I also noticed, in my putterings, how important it is to keep from falling into a bored mental stupor.  It's all too easy when you can't get out, especially if you aren't a natural home-body.  To keep from going completely non-drug-induced-stoned, I did a lot of reading, of course, and the aforementioned activities, but I also did a bit if skipping around on the internet.  And I am here to report that there were, in fact, a few things of interest.

If you are still snowbound, or, like me,  are at risk of being re-snowbound within a day or two, here are some things I found to keep your wandering, cabin-feverish mind from wandering right off the deep end.

This one is a recent addition to my "followed" blogs.
Lisa Snelling at http://slaughterhousestudios.blogspot.com/ is a girl whose words and artwork are, simply put, devastating.  I'm in love.  I can't help it.  Look at those poppets!  And the blog entries are lovely, haunting, and honest.

I've been following Lady Lavona for awhile now.  Her posts are sometimes disturbing, sometimes enlightening, but always interesting.  In one of her recent entries, she posted the Youtube for Amanda Palmer's Map of Tasmania.  Occult, art, and rock n' roll.  What's not to like?  (WARNING:  Some very weird content.  I love it, but it's not for the faint of heart or the strictly unadventurous.)
http://ladylavona.blogspot.com/

If poetry is your cup of tea, I've been greatly enjoying the Jenkins Street Poetry Project.  I was particularly fond of Of Winter and Ordinary Time.  Tragically gorgeous.

Then, of course, there's the ever-present and ever-entertaining Words from a Nobody, who really does inspire me to get my crap together on a regular basis.  She was my first person-who-doesn't-know-me-from-Eve follower (and I still have no idea how she found me) and she remains, to this day, one of my hands down favorite blogs (I do not get why she doesn't have more followers, so I will continue to plug, plug, plug until I feel she has amassed the entourage she deserves).  I've decided I want to be her when I grow up, even if that means I'd have to turn back a few years (ahem).  Some call it backward, I call it progress.  She's raw, punchy, and prolific.  She puts me to shame every day.

And lookit what I found here.  This is a fellow blogger who has somehow managed (by connection or sheer magic) to have Neil Gaiman write a myth for his blog.  Neil then tweeted that he'd written said myth, posted the link, and there I was... staring at the marvelous, glittering train wreck that is Myths RETOLD.  I'll list the link that takes you directly to Mr.

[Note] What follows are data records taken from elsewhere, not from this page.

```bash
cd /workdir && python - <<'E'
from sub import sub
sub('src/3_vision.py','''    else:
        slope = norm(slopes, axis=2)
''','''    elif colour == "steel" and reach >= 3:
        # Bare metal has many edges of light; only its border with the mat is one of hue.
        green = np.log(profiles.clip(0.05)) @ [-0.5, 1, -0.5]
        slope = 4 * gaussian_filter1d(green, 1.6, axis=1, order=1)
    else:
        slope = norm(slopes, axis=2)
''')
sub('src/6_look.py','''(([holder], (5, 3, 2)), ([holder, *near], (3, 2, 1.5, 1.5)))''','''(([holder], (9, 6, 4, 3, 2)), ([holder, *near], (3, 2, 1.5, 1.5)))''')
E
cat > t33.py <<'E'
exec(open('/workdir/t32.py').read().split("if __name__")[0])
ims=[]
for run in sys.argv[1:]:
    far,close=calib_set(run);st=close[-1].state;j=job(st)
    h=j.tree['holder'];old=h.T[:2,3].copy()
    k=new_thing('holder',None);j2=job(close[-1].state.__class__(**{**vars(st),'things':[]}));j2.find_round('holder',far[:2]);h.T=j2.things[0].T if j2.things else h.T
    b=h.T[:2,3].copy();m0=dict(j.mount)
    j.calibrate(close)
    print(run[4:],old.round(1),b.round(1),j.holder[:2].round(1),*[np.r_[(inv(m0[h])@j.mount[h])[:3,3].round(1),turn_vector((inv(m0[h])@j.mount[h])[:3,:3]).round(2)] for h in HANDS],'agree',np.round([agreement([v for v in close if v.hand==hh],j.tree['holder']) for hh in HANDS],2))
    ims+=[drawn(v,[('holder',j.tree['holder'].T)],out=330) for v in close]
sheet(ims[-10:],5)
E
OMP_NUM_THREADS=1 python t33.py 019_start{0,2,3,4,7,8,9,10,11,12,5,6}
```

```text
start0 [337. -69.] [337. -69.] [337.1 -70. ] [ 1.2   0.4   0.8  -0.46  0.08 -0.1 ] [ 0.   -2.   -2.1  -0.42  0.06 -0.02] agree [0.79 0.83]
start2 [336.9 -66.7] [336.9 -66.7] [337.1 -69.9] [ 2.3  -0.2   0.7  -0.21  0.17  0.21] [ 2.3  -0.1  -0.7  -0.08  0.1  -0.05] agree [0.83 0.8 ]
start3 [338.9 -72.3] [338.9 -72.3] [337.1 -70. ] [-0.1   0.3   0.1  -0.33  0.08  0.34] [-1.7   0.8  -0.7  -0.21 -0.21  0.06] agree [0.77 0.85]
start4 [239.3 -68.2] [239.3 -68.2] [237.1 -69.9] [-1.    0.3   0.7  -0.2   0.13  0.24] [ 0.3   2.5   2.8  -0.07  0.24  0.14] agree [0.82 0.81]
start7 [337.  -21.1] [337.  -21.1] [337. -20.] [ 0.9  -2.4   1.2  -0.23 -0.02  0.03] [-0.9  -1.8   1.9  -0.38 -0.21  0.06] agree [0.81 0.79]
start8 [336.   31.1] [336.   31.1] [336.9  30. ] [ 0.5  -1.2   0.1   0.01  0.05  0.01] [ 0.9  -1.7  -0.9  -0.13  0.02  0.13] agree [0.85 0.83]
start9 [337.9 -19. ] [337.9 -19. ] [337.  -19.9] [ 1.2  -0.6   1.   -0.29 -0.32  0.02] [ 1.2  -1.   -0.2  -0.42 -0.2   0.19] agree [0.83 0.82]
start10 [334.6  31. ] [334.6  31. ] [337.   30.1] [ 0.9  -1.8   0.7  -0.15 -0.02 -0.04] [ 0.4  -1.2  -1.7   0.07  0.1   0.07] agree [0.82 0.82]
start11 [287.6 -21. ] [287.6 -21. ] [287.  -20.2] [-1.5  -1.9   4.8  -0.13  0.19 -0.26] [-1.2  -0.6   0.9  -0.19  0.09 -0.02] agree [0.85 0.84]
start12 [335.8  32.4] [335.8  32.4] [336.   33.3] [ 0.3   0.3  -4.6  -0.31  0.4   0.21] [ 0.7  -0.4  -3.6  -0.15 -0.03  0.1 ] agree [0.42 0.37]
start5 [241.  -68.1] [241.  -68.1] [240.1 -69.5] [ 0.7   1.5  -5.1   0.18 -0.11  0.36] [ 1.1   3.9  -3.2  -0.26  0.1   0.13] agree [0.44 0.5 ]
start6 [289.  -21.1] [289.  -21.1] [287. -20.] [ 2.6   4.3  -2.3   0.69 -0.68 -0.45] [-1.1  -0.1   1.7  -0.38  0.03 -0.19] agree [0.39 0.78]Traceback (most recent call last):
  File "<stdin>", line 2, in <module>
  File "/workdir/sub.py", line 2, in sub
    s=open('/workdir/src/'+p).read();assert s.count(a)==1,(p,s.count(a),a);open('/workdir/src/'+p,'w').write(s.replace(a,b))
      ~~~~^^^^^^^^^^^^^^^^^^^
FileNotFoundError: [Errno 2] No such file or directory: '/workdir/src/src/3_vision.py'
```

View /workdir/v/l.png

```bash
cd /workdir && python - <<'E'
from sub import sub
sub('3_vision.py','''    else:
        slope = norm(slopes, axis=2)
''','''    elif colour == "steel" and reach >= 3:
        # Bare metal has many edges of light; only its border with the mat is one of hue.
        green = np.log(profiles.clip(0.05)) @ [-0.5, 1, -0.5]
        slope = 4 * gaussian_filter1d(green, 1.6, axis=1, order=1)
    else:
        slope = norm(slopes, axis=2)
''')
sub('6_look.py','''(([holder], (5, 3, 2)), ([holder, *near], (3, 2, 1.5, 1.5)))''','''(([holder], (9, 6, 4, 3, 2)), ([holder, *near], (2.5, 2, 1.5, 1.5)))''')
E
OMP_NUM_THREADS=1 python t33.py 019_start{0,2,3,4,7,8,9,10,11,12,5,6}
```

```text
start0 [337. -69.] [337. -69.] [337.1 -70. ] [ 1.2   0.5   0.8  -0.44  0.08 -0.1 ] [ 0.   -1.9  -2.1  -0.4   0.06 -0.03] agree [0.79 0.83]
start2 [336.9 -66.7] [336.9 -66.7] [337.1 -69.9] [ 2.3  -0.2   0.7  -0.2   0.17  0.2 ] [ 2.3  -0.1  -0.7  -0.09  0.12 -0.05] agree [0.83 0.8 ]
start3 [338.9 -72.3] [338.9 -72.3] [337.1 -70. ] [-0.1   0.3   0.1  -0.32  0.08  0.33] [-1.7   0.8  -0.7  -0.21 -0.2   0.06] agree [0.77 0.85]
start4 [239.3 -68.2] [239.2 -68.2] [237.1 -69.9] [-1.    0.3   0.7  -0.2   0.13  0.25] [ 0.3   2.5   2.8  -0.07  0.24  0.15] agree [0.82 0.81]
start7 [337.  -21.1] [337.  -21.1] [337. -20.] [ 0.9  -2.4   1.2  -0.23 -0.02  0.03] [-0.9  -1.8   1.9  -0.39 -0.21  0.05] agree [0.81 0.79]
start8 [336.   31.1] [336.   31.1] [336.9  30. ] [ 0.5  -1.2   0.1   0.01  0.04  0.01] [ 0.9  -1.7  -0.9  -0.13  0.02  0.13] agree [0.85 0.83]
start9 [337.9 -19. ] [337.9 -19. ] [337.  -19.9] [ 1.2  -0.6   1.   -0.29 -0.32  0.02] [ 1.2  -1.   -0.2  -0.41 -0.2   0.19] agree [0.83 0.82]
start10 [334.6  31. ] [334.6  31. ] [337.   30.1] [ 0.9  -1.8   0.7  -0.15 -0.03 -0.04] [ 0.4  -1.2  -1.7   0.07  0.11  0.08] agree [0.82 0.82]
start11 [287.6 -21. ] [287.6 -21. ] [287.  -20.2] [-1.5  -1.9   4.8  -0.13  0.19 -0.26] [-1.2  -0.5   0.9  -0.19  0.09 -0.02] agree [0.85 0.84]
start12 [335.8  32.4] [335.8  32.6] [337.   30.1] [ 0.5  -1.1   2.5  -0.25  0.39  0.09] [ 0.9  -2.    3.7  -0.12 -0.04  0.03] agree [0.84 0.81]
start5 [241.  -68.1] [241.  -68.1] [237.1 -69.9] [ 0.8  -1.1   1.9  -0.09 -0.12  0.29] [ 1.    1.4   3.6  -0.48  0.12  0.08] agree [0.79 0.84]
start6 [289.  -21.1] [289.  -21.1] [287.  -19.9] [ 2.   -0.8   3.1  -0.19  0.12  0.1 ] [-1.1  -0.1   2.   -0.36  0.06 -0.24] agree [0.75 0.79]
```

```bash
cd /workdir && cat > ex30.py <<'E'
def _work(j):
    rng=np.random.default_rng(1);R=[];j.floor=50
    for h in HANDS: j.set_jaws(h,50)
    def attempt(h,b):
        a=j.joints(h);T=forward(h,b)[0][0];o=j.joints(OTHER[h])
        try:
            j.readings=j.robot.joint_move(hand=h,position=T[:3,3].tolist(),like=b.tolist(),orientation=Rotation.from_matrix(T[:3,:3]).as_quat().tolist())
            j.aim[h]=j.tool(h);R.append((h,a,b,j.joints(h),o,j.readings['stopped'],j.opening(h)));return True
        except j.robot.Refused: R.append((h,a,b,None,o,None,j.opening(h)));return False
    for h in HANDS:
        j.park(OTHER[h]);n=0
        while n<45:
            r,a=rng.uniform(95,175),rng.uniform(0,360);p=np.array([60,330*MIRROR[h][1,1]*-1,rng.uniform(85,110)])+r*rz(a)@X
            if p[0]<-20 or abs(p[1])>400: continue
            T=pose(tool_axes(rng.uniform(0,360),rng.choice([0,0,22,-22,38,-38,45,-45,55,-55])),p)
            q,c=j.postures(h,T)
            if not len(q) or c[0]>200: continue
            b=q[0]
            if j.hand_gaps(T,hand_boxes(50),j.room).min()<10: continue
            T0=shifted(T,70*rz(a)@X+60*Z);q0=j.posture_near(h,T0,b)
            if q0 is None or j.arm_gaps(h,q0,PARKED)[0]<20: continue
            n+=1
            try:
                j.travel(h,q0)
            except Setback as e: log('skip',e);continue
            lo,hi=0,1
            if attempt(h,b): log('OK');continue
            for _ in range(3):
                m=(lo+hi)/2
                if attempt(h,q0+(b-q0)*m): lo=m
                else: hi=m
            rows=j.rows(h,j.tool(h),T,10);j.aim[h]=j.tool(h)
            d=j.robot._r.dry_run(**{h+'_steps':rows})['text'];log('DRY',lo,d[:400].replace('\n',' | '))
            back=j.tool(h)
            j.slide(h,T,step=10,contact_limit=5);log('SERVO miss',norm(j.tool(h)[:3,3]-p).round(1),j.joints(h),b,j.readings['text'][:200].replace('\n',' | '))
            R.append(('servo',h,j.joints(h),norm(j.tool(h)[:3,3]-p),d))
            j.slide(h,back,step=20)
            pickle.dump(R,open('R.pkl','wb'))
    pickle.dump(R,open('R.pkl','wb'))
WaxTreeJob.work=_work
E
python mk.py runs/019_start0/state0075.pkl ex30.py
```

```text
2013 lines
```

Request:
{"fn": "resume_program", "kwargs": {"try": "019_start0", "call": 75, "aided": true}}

Gaiman's story, too (see down there--so you don't have to hunt too hard for it).  But, please, DO take a minute or ten to look around the rest of the blog.  If Aesop was reborn today with the personality of Jay (of Jay and Silent Bob as portrayed in nearly any Kevin Smith movie), it would be this dude.  I am enthralled.  Again, quite happily NOT for the sweet and demure.
http://bettermyths.blogspot.com/2010/08/neil-gaiman-made-up-this-myth.html

I have now suggested movies, hinted that you (like me) really should get back to writing, and pointed you to a handful of blogs to keep your mind from flat-lining during your winter's house-arrest.  If you have any better ideas, I'd surely love to hear them.  Got a favorite snowed-in movie or book?  Lay it on me.  'Cause I've already done all this... and there's a storm a-comin'.